En tant que chorégraphe, je m’intéresse à la suspension, ce court instant entre deux mouvements où le corps du danseur s’exprime en toute liberté. Naturellement, l’apesanteur offre des conditions rêvées pour cela. C’est un champ d’expérimentation extraordinaire pour étudier la naissance du mouvement et interroger les frontières du corps.
– Vous emmenez vos danseurs dans l’eau et dans des vols en gravité zéro, pourquoi ?
Mieux vaut des sensations que des beaux discours ! Il est essentiel pour moi que les danseurs expérimentent leur propre corps dans des environnements où la gravité est altérée. Qu’ils explorent de nouvelles perceptions, qu’ils se fabriquent de nouveaux appuis à l’intérieur et à l’extérieur d’eux-mêmes. En apesanteur, on a un flux de sensations très particulières qui sont normalement masquées lorsqu’on est sur Terre, car la gravité est une force très importante.
– Que vous apporte votre travail avec les scientifiques ?
Il m’a d’abord fallu apprendre à travailler dans un milieu très différent du mien, tout comme les danseurs en apesanteur doivent apprendre à bouger autrement. En menant en parallèle des recherches appliquées, les vols en gravité zéro, et fondamentales, dans un laboratoire de neurophysiologie, j’ai peu à peu adopté la démarche scientifique. En 1999, j’ai même passé une thèse en esthétique, sciences et technologie des arts. Cela m’a permis de gagner en légitimité face aux chercheurs. Même si le dialogue entre art et science est parfois difficile, c’est vraiment passionnant. En accumulant de nouvelles connaissances, on vit différemment son art.

Éléments de légende :
– (espace) 25 secondes Depuis 1991, Kitsou Dubois a participé à une dizaine des vols en gravité zéro, emmenant quelques danseurs avec elle. Chaque parabole décrite par l’avion offre 25 secondes d’apesanteur. À chaque vol s’enchaînent 30 paraboles.

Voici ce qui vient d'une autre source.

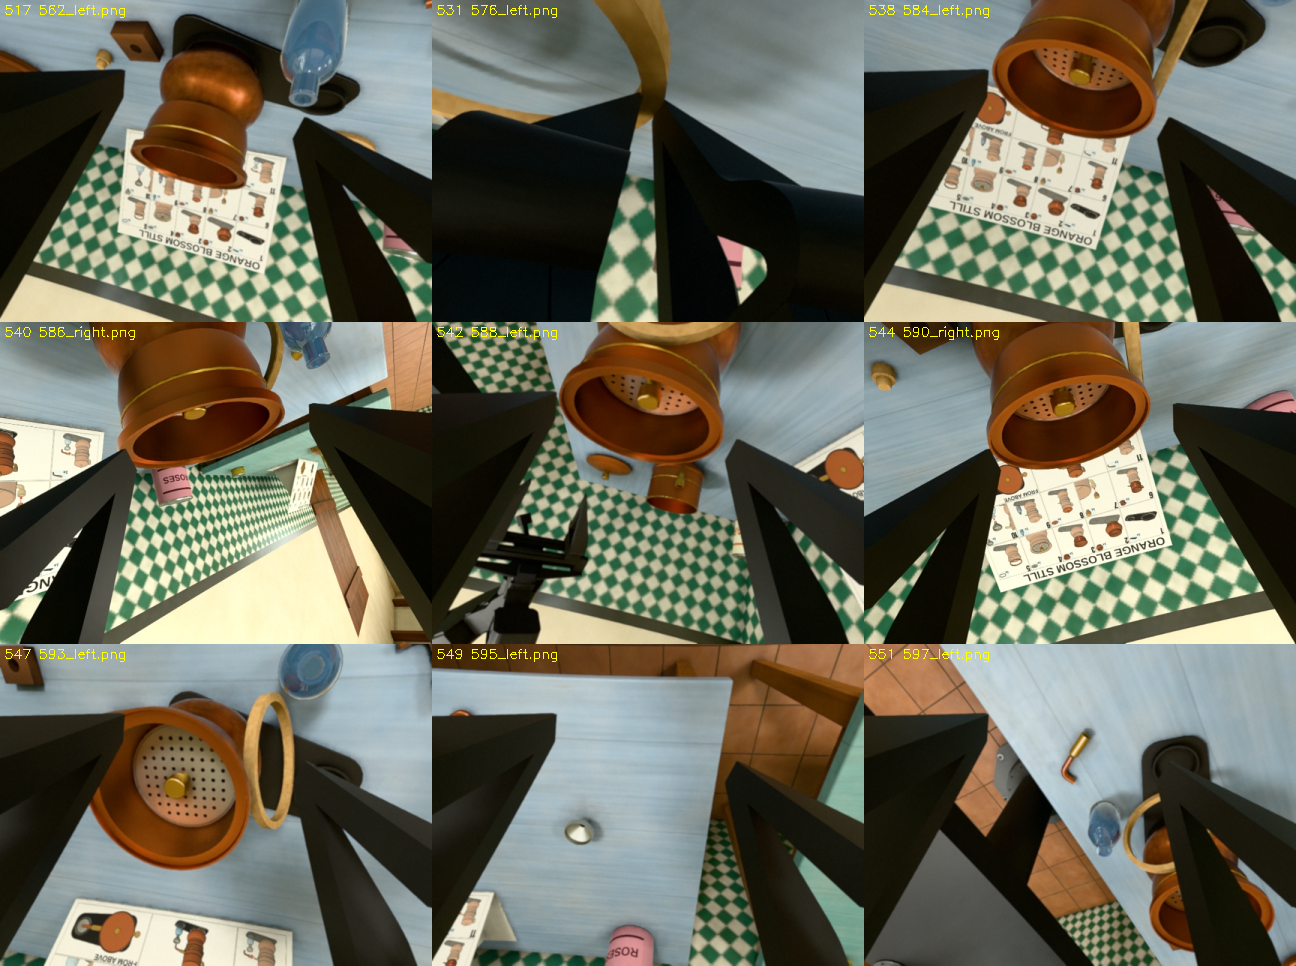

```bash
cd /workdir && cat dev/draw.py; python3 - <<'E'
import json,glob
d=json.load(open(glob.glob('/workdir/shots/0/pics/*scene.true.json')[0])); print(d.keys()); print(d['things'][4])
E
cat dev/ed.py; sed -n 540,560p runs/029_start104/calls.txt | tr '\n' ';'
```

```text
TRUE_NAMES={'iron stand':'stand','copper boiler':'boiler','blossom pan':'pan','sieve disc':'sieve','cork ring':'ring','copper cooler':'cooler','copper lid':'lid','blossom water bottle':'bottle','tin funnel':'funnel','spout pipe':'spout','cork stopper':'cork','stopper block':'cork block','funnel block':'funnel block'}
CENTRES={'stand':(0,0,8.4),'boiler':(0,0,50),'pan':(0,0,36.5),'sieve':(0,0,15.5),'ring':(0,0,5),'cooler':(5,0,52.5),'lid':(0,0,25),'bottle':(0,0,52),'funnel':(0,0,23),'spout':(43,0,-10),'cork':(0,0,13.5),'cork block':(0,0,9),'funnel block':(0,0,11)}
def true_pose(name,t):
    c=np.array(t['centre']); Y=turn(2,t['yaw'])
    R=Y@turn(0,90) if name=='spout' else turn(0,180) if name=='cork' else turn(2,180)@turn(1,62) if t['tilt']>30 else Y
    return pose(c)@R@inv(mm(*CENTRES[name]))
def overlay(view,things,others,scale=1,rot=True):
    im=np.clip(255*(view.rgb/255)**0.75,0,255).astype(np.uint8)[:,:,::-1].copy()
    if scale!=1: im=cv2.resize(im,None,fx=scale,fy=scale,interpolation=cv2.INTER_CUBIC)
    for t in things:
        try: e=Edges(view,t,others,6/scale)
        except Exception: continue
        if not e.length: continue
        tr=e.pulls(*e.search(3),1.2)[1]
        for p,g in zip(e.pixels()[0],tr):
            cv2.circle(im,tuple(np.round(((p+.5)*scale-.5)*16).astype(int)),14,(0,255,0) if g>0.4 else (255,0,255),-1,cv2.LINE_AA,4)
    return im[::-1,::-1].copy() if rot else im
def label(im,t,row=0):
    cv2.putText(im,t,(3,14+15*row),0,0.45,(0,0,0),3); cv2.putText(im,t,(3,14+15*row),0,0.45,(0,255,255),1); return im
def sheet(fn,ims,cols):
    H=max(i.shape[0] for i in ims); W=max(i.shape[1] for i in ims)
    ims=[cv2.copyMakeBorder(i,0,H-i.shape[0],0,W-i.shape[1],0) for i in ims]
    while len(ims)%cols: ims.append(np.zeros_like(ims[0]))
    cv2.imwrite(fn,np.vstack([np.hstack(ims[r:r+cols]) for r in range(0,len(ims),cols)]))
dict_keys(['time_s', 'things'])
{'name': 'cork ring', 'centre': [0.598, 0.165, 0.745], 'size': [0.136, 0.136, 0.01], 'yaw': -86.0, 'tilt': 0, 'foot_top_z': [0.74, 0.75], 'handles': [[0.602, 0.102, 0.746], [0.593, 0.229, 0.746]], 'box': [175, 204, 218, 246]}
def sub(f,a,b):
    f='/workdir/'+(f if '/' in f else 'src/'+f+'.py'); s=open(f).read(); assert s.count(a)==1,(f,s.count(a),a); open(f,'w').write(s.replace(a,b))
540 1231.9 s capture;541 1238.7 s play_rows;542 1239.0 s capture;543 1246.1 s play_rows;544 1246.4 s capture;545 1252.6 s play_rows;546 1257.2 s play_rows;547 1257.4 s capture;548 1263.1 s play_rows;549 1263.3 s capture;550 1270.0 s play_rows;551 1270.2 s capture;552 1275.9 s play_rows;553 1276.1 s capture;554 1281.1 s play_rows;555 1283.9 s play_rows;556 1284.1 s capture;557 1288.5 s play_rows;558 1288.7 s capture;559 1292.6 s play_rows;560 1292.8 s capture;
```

– (eau) Sous l’eau Pour s’entraîner aux effets de l’apesanteur, les astronautes travaillent couramment en piscine. C’est aussi ce que fait Kitsou Dubois avec ses danseurs. Elle multiplie les séances de travail en piscine.
– (eau) De nouvelles sensations
L’eau n’offre pas seulement une gravité altérée, c’est aussi un milieu dans lequel les mouvements se font plus lents. La durée d’une apnée se rapproche de la brièveté du temps d’apesanteur en vol.
– (espace) Retrouver ses repères
Lors d’un vol en gravité zéro, les informations fournies par le regard, les sensations corporelles et l’oreille interne peuvent être contradictoires. « La gestuelle est à réinventer, quoi de plus merveilleux ? », s’enthousiasme la chorégraphe Kitsou Dubois.